Embattled automaker Nissan has suspended merit-based pay increases globally for the current business year, according to a Reuters report quoting an email.
According to the report, the automaker said in a statement that Nissan North America is offering a voluntary separation programme to a limited group of U.S. salaried employees. It, however, declined to give more details as the process is ongoing.
The development was after its operating profit margin in North America, including the U.S., its biggest market, worsened in the business year ended March, even as it sold more cars than a year earlier.

The company has also started offering buyouts to U.S. workers and has suspended merit-based wage increases worldwide, internal emails also reviewed by Reuters showed.
CEO Ivan Espinosa announced a new round of cost cuts this month that include closing seven production sites globally and cutting 11,000 more jobs, taking its total planned workforce reduction to around 20,000.
As part of the cuts, Nissan has offered separation packages to workers at its Canton plant in Mississippi and salaried workers in human resources, planning, information technology and finance, according to the Reuters report.

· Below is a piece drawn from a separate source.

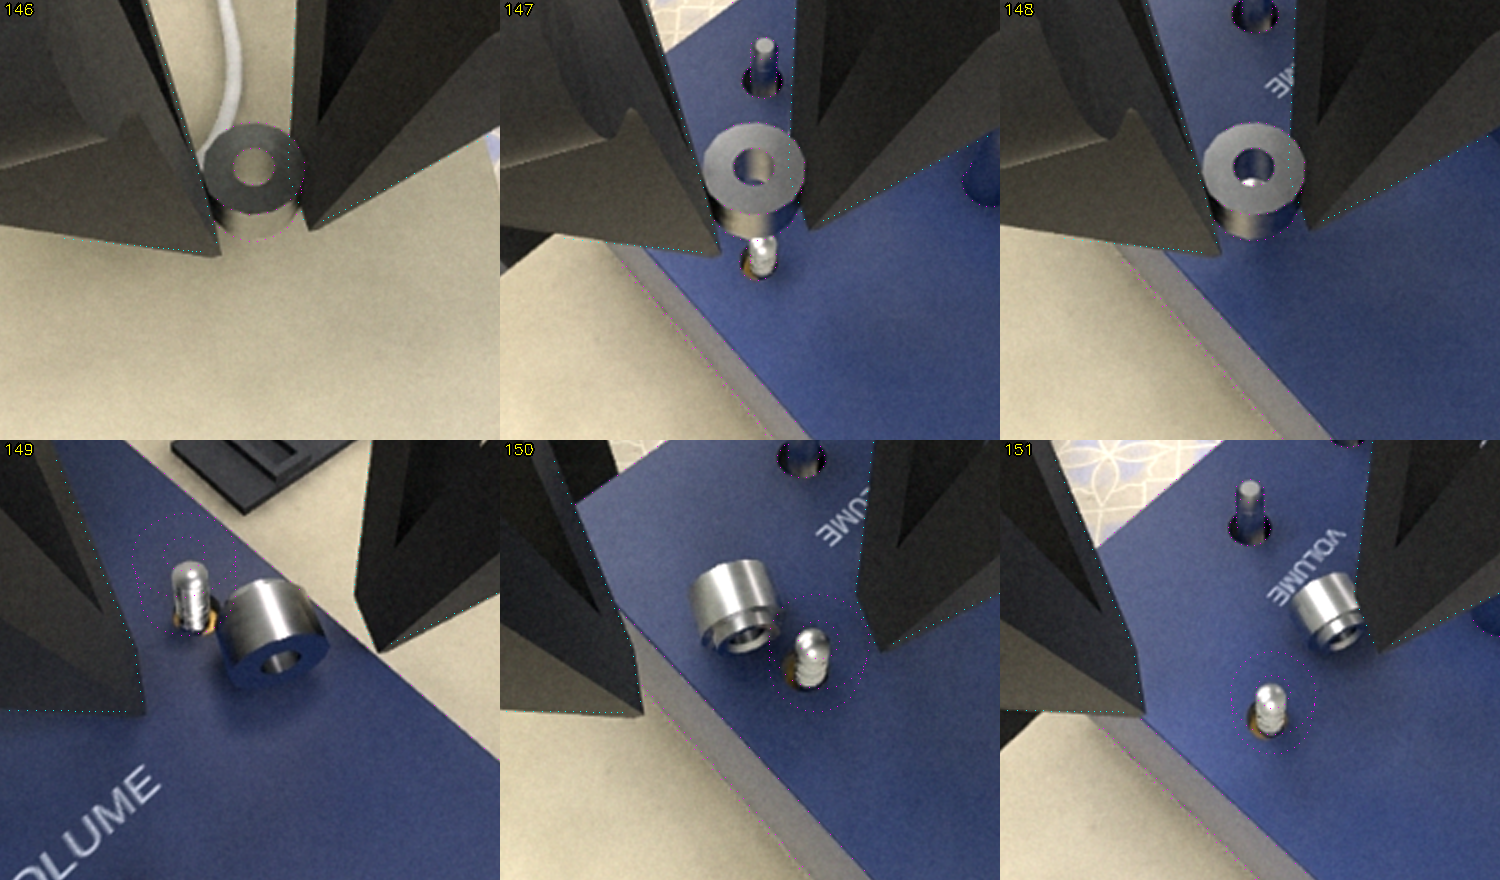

“While substantial efforts have been made in the U.S. to help right-size Nissan, we need to take additional, limited, strategic action here at a local level,” Nissan Americas Chairman Christian Meunier said in the email quoted in the report. The plan is “crucial for Nissan’s comeback,” he said.
Reuters could not determine how many people have been offered buyouts or how many have accepted.
The firm offered buyouts to Canton workers after launching a job-cut plan in November and has now followed that up with another round.
Separately, Nissan on Tuesday said it had paid 646 million yen ($4.5 million) in compensation to former CEO Makoto Uchida and three other executive officers who left their positions at the end of March.